Drug Enforcement Administration


Keith R. Weis, Special Agent in Charge

November 09, 2012

Contact: Jodie Underwood

Phone Number: (206) 553-1162

Whatcom County Resident Sentenced To 12 Years In Prison For Conspiring To Smuggle Massive Cocaine Shipment To Canada

SEATTLE - A 52 year old resident of Custer, Whatcom County, Washington was sentenced today in U.S. District Court in Seattle to 12 years in prison and five years of supervised release for his role as a drug courier in a massive, international drug smuggling scheme. Glen Stewart was convicted in July 2012 of conspiracy to distribute controlled substances and attempted possession of cocaine with intent to distribute following a three day jury trial. At trial Stewart testified that when he drove to a Lynwood Safeway store to pick up a vehicle loaded with more than 100 kilos of cocaine, he was unaware of the drugs and was just following directions from a blackberry smart phone that mysteriously appeared in his vehicle.

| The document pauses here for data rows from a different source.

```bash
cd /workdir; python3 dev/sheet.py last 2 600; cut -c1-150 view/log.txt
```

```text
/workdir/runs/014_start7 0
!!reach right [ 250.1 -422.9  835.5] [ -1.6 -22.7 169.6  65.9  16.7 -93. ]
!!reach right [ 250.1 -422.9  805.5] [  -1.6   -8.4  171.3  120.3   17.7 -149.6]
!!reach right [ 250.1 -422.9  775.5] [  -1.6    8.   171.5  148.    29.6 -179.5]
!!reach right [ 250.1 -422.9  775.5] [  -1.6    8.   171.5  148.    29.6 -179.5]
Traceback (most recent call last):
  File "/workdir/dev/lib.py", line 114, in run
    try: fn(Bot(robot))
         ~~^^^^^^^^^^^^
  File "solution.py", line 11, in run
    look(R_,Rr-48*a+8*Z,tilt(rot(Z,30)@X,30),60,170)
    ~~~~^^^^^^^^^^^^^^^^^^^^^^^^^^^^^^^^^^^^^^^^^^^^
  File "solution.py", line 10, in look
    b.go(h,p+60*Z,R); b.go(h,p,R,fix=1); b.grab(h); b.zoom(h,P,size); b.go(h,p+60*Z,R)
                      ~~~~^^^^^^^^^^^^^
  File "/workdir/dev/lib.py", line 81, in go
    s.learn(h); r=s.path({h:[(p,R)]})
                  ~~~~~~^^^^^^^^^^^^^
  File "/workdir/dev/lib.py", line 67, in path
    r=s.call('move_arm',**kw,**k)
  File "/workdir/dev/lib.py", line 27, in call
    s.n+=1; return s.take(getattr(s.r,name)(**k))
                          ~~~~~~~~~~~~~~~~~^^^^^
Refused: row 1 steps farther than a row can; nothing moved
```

The investigation into this international drug trafficking ring began in May 2010. Using court authorized wire taps, investigators with Drug Enforcement (DEA) and Homeland Security (HSI) determined the drug ring was transporting and distributing 1,000 to 2,000 pounds of marijuana and 100 to 200 kilos of cocaine every month. The marijuana was smuggled into the U.S. from Canada and distributed across the country to California, Illinois, Missouri, Georgia and New Jersey, among other locations. Proceeds from the marijuana distribution were used to purchase cocaine in Southern California. The cocaine was transported to British Columbia for distribution.

Unbeknownst to Glen Stewart, when he went to pick up the vehicle in the Lynnwood parking lot in April 2011, law enforcement had infiltrated the smuggling ring, and the 106 kilos of cocaine inside the truck had been replaced with sham cocaine. Law enforcement watched as Stewart drove the load to his Custer home and unloaded it. Stewart was taken in for questioning and he told investigators he feared the Hells Angels criminal organization, who owned the cocaine. In fact, after the seizure of the cocaine, law enforcement intercepted calls by members of the criminal organization discussing the purchase of guns, bats and chemical sprays for Canadian members of the criminal ring who were traveling to Washington to confront Stewart over the seized cocaine. Law enforcement warned Stewart and his family. Stewart has remained in custody since his arrest in May 2011.

Two dozen people in the U.S. and Canada have been charged in the case. Six have already been sentenced to lengthy prison terms. Other defendants already sentenced in the case include: Jacob Saul Stuart, the U.S. based leader of the organization, was sentenced last month to 15 years in prison; Michael Murphy, a pilot who transported drugs, 12 years in prison; Jacob Burdick, who stored and organized transportation of the drugs, 12 years in prison; John Washington, a drug distributor for the group, 11 years in prison; Mario Joseph Fenianos, a Canadian who obtained and smuggled cocaine for the organization, 13 years in prison; and Michael William Dubois, another Canadian working on the cocaine side of the smuggling was sentenced to ten years in prison.

Over the course of the investigation investigators seized more than $2 million and 136 kilograms of cocaine. On April 28, 2011, the day search warrants were executed, investigators seized more than 1,000 kilograms of marijuana from locations across the country.

This was an Organized Crime and Drug Enforcement Task (OCDETF) investigation, providing supplemental federal funding to the federal and state agencies involved. The case was investigated by DEA Offices - Seattle, Chicago, Las Vegas, Fresno, Los Angeles and New Jersey; HSI - Seattle and Sacramento; Customs and Border Protection - Office of Air & Marine; King County Sheriff’s Department; Seattle Police Department; Washington State Patrol; Snohomish Regional Drug Task Force; and the Bureau of Narcotics (California).